To hear him say it openly made her realize the depth of it, how much he gave up to her. Love was a light word, a plaything in comparison.
"Is it war, then, you want, my lady?" Philip asked. "That is the compass and measure of what he intends."
"No," Allegreto said sharply to her. "Once you take your place, they will yield. Why do you suppose Franco leaped like a hound at the chance to wed you?" He turned on Philip, scowling. "You know what Ligurio's memory means to the people. They revere it more every year that passes under the Riata's hand. Look what savagery it's taken for Franco to hold his place! You think my father ever managed worse? If I had not had Matteo, he would have killed us to the last woman and child who ever whispered the name of Navona."
"Because he is afraid of you," Philip said intractably. "If you would surrender to defeat, and let it go, as Princess Melanthe did, we would have no more of blood revenge."
"Englishman." Allegreto made a hiss of disgust between his teeth. "You do not understand."
"I understand that you and Franco Pietro are as like as one dagger point to another." He rested a heavy hand on the tree, turning his grizzled face toward her. "Do you understand it, Princess? You were betrothed to Riata. Now you gaze at Navona here like a moonstruck maid. Take your pick, they'll both have you for your name, and either one would tear apart all Prince Ligurio built to elevate their own. You were well out of this nest of vipers while they fought over his grave, my lady. God bless you, Princess. I am sorry you had to return, if this is all that will come of it."
Elayne hugged herself.
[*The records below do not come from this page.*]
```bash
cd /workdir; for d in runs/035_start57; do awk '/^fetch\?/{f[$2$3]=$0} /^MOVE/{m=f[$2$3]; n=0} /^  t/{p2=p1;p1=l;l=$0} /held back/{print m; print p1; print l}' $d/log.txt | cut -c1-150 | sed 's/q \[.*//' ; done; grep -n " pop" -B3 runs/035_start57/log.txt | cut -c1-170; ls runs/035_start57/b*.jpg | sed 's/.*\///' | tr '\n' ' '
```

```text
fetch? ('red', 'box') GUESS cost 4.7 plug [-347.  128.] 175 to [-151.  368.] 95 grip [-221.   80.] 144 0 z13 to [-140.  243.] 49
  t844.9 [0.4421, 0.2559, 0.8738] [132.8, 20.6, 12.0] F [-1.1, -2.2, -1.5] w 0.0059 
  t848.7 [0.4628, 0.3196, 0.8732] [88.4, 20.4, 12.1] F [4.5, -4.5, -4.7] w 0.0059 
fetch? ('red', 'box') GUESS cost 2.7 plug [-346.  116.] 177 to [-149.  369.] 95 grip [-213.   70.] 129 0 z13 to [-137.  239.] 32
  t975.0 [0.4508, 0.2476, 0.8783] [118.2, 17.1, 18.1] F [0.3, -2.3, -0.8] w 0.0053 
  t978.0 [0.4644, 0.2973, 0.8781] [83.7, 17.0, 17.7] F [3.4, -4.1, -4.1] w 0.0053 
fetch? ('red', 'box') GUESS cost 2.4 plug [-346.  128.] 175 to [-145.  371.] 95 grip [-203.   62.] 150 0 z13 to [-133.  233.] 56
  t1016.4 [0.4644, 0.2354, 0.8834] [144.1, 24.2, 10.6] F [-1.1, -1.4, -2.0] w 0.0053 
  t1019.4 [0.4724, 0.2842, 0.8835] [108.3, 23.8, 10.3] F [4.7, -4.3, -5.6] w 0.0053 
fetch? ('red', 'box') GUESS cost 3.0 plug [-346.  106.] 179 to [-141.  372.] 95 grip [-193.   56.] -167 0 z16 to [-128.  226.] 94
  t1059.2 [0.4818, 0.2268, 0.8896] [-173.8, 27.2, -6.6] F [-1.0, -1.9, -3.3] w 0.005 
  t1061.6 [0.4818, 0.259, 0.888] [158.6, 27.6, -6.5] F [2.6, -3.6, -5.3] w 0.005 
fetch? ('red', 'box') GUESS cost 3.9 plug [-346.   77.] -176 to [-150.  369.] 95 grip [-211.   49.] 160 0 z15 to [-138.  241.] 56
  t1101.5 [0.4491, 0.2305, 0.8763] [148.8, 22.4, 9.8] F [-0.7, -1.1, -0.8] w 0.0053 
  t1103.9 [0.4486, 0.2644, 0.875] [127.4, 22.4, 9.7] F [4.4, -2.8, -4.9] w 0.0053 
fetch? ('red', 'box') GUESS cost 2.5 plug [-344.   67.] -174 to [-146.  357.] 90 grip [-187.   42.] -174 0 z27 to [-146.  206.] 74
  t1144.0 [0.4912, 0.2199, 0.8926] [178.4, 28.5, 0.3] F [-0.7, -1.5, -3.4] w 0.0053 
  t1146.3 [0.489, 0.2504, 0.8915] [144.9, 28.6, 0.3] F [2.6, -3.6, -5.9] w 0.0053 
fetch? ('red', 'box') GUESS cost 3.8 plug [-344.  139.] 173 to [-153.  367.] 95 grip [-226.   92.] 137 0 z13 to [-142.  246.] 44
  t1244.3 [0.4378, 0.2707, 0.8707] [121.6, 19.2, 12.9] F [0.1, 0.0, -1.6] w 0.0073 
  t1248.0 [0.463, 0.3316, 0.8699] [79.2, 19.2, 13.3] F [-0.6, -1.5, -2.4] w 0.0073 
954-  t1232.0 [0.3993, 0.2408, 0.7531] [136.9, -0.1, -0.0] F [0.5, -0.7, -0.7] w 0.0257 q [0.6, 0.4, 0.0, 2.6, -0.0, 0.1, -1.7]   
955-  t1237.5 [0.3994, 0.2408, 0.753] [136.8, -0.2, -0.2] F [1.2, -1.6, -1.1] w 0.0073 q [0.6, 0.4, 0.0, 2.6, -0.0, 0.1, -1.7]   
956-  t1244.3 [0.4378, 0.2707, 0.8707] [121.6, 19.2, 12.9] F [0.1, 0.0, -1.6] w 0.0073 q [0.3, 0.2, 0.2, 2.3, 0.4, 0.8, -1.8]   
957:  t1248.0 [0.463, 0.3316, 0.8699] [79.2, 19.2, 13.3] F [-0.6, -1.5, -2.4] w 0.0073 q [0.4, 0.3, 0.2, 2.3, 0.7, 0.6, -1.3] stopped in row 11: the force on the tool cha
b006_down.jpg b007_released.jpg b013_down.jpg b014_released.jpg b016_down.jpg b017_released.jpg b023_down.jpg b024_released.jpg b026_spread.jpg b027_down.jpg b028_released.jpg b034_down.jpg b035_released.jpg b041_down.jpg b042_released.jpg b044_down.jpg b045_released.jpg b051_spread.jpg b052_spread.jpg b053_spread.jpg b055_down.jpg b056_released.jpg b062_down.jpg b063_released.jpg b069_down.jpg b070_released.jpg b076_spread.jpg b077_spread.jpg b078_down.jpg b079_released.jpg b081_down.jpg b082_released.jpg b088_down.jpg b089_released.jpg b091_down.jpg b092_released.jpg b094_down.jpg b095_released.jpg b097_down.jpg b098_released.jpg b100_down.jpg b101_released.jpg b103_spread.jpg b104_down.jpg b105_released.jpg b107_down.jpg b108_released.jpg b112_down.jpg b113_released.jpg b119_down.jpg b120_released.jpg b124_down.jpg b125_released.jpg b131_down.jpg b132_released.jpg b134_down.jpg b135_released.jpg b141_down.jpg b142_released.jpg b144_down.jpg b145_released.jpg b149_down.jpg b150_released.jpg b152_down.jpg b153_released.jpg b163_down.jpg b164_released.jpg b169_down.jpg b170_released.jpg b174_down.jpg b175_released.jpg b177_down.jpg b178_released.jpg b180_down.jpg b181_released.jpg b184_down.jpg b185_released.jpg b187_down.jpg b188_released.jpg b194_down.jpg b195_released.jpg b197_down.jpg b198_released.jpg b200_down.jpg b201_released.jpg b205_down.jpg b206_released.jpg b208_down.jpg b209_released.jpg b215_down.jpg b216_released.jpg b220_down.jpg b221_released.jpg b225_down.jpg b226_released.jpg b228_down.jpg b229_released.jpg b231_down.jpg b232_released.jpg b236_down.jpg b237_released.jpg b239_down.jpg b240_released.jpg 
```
She lifted her face and looked toward the old bandit. In truth she understood him better than she understood Allegreto, but she thought of Zafer and Margaret in Riata hands, of the child that might already be inside her, of Gerolamo waiting in the city and Dario on his face at her feet in gratitude for his very life.
"I don't know what to do," she said. "I don't know how to stop it."
"He's bedded you," Philip said gruffly. It was not even a question.
Elayne lowered her eyes. She bent her head down in a wave of mortification.
"Aye, and sent word of our marriage all over Christendom!" Allegreto took a sudden step toward her. "Look up and show no shame for it! I won't fail in this. I'll make you safe. I'll make Monteverde safe. I told you what I would do even though I burn in Hell."
She raised her head. He stood like dark Lucifer dressed in peasant clothes, daring hellfire in the gloomy light that filtered through the pine boughs. Elayne gazed up at him, helpless to find any way to leave or turn from him now.
The bandit heaved a sigh. "Forsooth, she is besotted! I see that it is futile to reason. Tell me what's your plan then, you black murdering bastard. Perchance we can see at least that she lives through it."